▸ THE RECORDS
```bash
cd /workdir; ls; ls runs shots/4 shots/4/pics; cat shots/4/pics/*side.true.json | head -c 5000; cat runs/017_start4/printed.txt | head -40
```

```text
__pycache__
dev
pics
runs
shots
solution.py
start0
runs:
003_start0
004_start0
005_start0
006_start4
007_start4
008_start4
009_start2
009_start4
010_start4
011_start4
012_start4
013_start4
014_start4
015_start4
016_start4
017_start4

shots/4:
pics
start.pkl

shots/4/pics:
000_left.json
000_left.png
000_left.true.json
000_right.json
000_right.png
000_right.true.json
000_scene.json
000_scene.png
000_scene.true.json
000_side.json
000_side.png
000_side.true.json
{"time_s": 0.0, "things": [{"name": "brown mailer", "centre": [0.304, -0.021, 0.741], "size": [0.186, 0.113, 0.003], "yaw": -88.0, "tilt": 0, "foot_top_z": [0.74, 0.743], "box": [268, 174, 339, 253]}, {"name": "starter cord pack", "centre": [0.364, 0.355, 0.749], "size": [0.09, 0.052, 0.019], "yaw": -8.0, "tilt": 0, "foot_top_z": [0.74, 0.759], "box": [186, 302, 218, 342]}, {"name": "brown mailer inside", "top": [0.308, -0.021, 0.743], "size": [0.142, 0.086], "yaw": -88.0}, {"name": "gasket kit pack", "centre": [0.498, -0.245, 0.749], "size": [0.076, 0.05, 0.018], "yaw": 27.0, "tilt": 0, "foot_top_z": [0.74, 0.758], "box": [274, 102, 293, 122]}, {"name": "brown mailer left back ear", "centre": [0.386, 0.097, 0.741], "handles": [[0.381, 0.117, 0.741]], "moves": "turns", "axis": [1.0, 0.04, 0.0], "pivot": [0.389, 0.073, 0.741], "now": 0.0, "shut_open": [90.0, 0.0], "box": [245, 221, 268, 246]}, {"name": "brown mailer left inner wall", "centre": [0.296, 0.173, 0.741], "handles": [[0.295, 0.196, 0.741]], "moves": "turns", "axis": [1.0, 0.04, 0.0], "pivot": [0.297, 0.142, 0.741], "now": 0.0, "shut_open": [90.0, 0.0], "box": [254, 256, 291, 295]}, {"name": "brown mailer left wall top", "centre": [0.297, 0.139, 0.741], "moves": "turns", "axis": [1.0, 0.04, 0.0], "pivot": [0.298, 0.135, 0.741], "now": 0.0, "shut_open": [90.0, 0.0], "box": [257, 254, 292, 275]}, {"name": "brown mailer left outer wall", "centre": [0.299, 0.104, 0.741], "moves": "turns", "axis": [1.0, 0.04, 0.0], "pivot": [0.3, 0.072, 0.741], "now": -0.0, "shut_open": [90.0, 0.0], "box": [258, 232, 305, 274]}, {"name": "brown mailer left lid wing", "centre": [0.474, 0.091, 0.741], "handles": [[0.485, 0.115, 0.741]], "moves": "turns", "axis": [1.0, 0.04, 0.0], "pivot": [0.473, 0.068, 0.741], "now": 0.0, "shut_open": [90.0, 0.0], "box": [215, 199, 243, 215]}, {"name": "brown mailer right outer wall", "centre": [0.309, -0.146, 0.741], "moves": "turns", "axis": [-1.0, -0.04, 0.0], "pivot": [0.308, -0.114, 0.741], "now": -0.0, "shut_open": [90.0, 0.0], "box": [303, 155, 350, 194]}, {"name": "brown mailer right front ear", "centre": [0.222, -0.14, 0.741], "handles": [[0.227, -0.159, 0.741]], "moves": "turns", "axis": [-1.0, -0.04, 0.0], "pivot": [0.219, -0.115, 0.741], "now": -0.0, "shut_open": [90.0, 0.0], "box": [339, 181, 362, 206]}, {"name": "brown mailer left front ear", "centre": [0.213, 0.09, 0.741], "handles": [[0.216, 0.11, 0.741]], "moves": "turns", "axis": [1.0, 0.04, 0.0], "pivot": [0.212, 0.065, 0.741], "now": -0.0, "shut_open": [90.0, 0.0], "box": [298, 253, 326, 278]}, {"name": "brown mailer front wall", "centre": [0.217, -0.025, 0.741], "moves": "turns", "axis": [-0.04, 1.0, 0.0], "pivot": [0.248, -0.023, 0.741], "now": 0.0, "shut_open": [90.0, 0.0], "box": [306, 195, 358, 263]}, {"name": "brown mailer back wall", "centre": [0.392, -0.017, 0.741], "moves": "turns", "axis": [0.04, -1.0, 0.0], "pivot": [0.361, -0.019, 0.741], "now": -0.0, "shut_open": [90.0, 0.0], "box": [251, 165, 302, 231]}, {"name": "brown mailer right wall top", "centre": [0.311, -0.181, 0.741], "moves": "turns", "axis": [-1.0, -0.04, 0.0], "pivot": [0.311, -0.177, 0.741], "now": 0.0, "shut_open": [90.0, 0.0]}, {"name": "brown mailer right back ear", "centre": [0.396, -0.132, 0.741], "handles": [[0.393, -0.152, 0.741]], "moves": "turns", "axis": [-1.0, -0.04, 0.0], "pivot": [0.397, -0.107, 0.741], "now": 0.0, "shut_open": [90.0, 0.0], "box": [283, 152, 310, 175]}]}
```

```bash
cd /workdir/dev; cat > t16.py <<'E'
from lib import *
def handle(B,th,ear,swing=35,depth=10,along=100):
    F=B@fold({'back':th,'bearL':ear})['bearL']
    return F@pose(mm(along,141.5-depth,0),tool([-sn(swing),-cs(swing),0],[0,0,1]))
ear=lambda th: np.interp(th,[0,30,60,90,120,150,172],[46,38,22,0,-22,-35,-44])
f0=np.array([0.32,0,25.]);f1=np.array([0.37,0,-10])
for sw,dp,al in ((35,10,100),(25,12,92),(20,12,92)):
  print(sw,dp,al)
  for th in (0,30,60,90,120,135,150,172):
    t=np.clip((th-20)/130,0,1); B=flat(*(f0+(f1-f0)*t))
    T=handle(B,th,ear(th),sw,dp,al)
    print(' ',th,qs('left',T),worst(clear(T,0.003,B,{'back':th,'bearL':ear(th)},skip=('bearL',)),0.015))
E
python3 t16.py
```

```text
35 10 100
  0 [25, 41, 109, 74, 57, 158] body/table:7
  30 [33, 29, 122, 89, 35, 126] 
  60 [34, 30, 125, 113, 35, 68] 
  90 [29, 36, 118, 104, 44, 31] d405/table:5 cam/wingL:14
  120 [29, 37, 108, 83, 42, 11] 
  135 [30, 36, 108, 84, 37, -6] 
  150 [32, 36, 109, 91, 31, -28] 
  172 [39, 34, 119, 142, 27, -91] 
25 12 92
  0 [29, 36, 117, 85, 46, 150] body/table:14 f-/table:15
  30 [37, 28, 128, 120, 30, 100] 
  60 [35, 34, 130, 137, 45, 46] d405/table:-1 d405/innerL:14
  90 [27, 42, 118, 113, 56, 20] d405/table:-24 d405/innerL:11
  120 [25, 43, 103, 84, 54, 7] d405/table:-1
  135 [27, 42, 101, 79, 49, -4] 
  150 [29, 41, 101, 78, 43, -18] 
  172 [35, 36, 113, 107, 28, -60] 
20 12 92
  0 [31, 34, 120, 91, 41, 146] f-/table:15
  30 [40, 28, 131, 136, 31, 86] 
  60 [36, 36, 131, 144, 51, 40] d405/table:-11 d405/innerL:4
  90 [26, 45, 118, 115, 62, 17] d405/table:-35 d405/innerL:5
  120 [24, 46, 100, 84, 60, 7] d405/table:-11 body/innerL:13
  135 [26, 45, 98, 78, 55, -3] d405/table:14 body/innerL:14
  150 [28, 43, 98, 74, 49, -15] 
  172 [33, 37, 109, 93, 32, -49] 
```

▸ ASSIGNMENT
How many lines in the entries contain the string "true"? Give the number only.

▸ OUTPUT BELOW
5